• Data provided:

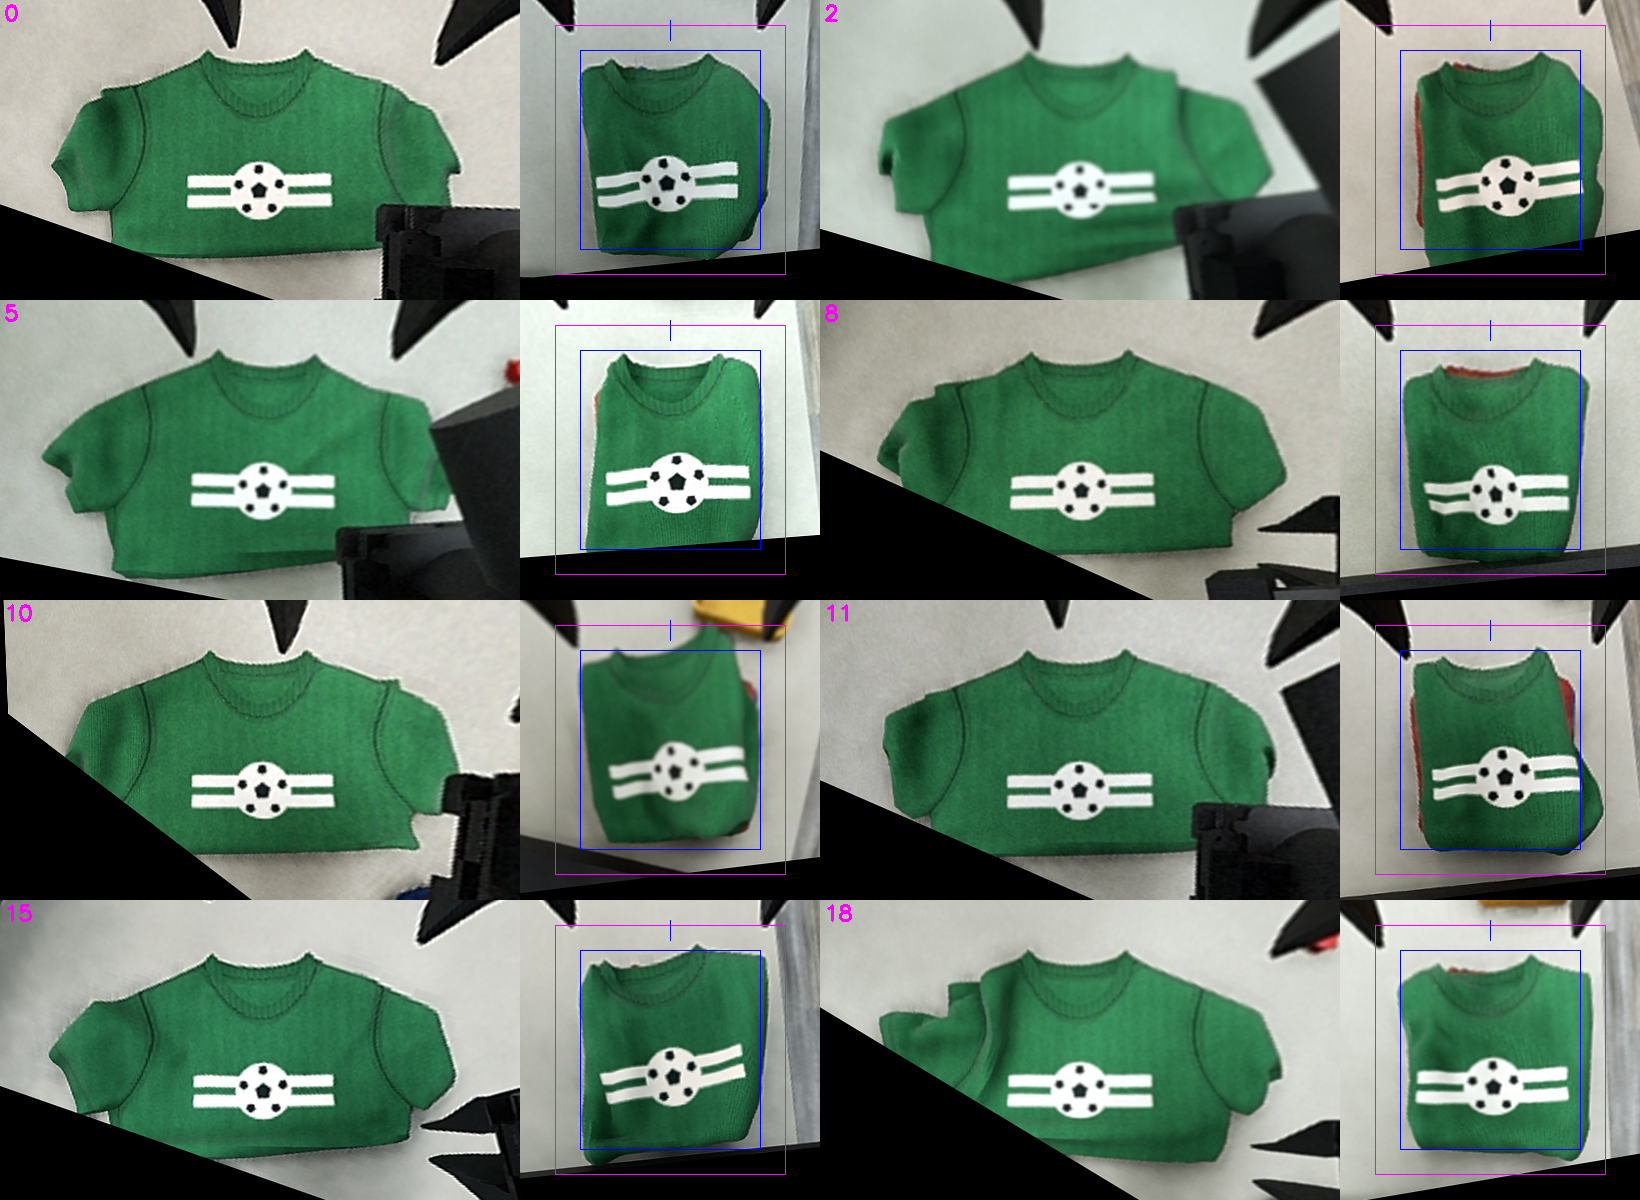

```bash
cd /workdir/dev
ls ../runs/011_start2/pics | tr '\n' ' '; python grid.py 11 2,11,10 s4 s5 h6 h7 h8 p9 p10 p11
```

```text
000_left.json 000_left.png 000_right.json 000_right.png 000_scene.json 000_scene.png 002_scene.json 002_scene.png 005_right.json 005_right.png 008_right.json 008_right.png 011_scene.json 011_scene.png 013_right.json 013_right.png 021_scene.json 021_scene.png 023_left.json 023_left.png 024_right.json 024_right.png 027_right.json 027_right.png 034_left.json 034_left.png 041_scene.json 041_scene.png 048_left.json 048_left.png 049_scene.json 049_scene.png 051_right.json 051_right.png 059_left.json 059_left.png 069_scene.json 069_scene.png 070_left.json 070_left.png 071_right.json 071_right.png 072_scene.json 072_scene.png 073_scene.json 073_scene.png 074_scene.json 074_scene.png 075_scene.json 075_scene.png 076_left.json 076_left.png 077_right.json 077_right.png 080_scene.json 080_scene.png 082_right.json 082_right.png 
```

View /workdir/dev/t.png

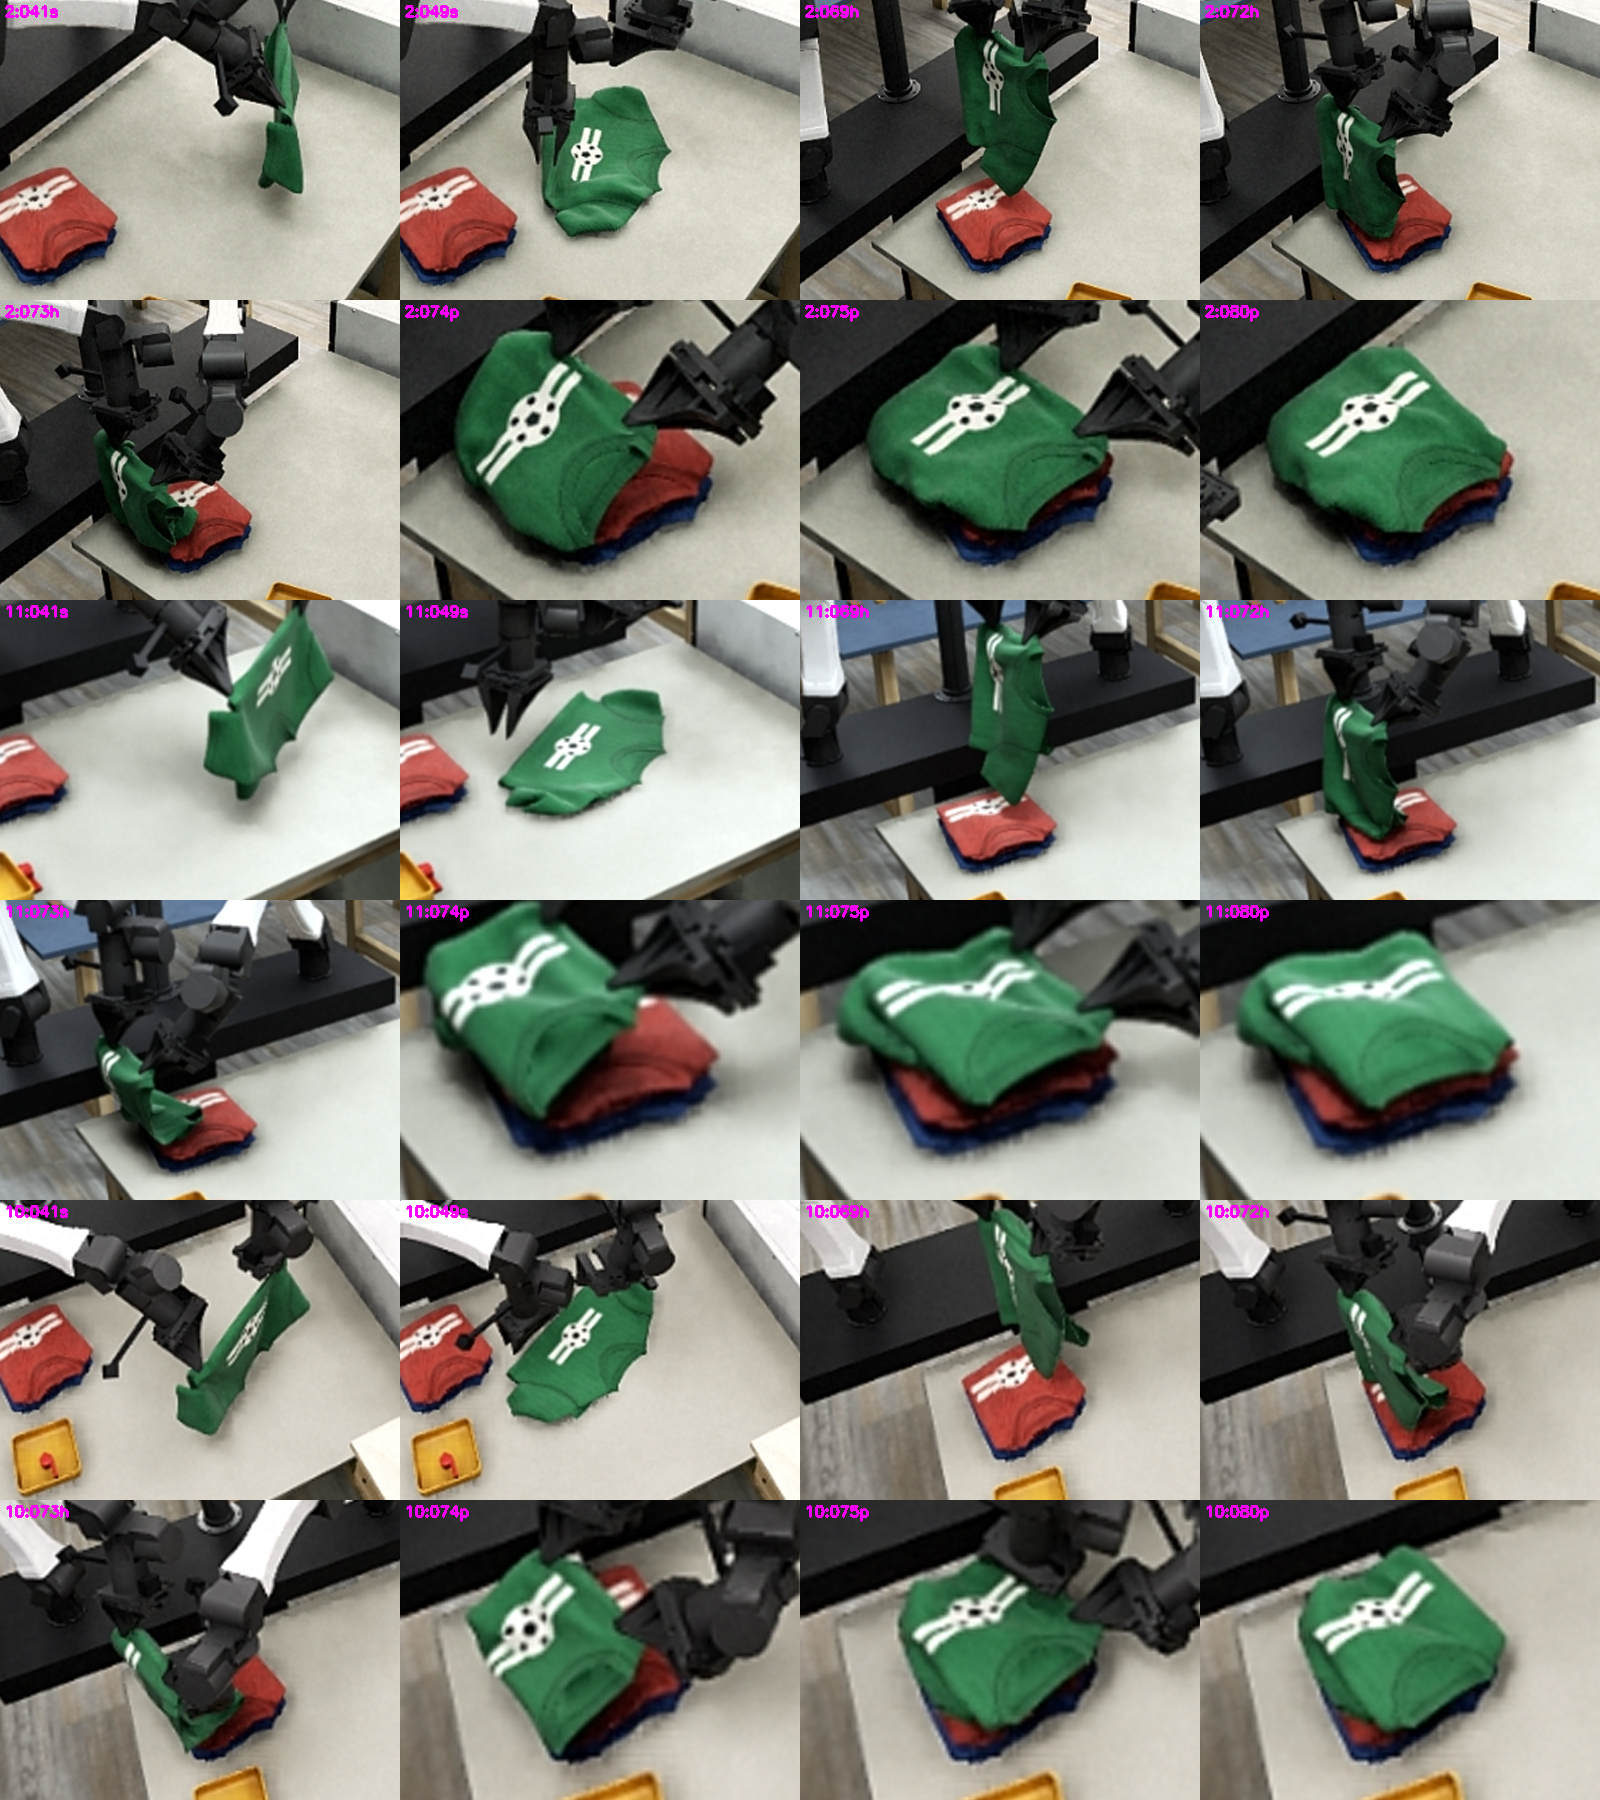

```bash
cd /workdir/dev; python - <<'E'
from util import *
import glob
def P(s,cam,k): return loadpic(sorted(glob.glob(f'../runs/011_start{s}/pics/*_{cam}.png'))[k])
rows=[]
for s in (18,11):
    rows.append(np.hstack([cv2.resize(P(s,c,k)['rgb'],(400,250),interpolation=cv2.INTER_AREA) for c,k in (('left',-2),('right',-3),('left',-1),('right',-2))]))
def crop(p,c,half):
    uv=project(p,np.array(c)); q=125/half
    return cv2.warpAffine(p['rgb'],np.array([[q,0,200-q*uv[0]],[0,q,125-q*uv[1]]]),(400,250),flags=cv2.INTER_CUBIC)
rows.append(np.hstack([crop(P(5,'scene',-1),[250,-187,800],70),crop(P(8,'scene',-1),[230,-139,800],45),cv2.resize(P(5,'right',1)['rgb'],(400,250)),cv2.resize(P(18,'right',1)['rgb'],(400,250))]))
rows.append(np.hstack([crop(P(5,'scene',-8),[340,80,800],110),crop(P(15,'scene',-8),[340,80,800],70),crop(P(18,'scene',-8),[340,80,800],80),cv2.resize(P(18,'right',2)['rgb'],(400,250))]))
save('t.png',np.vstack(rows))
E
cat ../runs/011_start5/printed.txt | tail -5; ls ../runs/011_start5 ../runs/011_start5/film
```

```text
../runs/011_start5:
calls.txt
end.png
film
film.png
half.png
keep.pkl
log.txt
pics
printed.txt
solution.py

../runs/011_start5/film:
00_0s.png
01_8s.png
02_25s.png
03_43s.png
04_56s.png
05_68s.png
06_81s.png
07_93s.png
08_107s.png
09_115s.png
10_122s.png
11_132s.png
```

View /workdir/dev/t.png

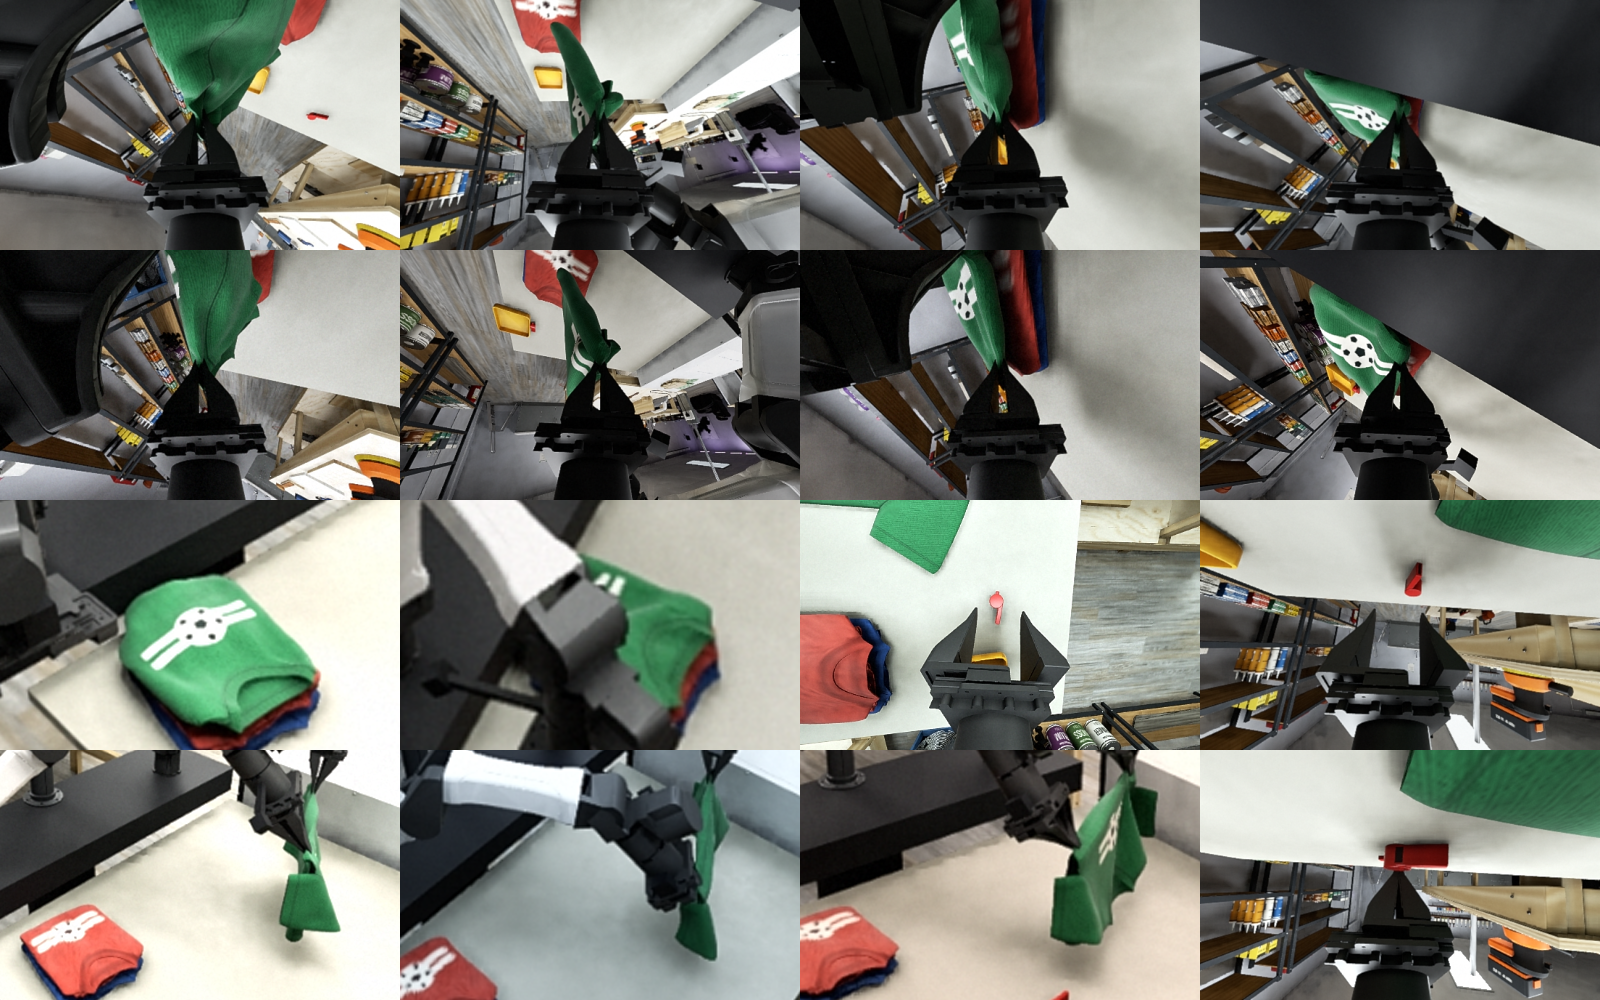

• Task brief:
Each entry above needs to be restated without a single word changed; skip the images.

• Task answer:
```bash
cd /workdir/dev
ls ../runs/011_start2/pics | tr '\n' ' '; python grid.py 11 2,11,10 s4 s5 h6 h7 h8 p9 p10 p11
```

```text
000_left.json 000_left.png 000_right.json 000_right.png 000_scene.json 000_scene.png 002_scene.json 002_scene.png 005_right.json 005_right.png 008_right.json 008_right.png 011_scene.json 011_scene.png 013_right.json 013_right.png 021_scene.json 021_scene.png 023_left.json 023_left.png 024_right.json 024_right.png 027_right.json 027_right.png 034_left.json 034_left.png 041_scene.json 041_scene.png 048_left.json 048_left.png 049_scene.json 049_scene.png 051_right.json 051_right.png 059_left.json 059_left.png 069_scene.json 069_scene.png 070_left.json 070_left.png 071_right.json 071_right.png 072_scene.json 072_scene.png 073_scene.json 073_scene.png 074_scene.json 074_scene.png 075_scene.json 075_scene.png 076_left.json 076_left.png 077_right.json 077_right.png 080_scene.json 080_scene.png 082_right.json 082_right.png 
```

View /workdir/dev/t.png


```bash
cd /workdir/dev; python - <<'E'
from util import *
import glob
def P(s,cam,k): return loadpic(sorted(glob.glob(f'../runs/011_start{s}/pics/*_{cam}.png'))[k])
rows=[]
for s in (18,11):
    rows.append(np.hstack([cv2.resize(P(s,c,k)['rgb'],(400,250),interpolation=cv2.INTER_AREA) for c,k in (('left',-2),('right',-3),('left',-1),('right',-2))]))
def crop(p,c,half):
    uv=project(p,np.array(c)); q=125/half
    return cv2.warpAffine(p['rgb'],np.array([[q,0,200-q*uv[0]],[0,q,125-q*uv[1]]]),(400,250),flags=cv2.INTER_CUBIC)
rows.append(np.hstack([crop(P(5,'scene',-1),[250,-187,800],70),crop(P(8,'scene',-1),[230,-139,800],45),cv2.resize(P(5,'right',1)['rgb'],(400,250)),cv2.resize(P(18,'right',1)['rgb'],(400,250))]))
rows.append(np.hstack([crop(P(5,'scene',-8),[340,80,800],110),crop(P(15,'scene',-8),[340,80,800],70),crop(P(18,'scene',-8),[340,80,800],80),cv2.resize(P(18,'right',2)['rgb'],(400,250))]))
save('t.png',np.vstack(rows))
E
cat ../runs/011_start5/printed.txt | tail -5; ls ../runs/011_start5 ../runs/011_start5/film
```

```text
../runs/011_start5:
calls.txt
end.png
film
film.png
half.png
keep.pkl
log.txt
pics
printed.txt
solution.py

../runs/011_start5/film:
00_0s.png
01_8s.png
02_25s.png
03_43s.png
04_56s.png
05_68s.png
06_81s.png
07_93s.png
08_107s.png
09_115s.png
10_122s.png
11_132s.png
```

View /workdir/dev/t.png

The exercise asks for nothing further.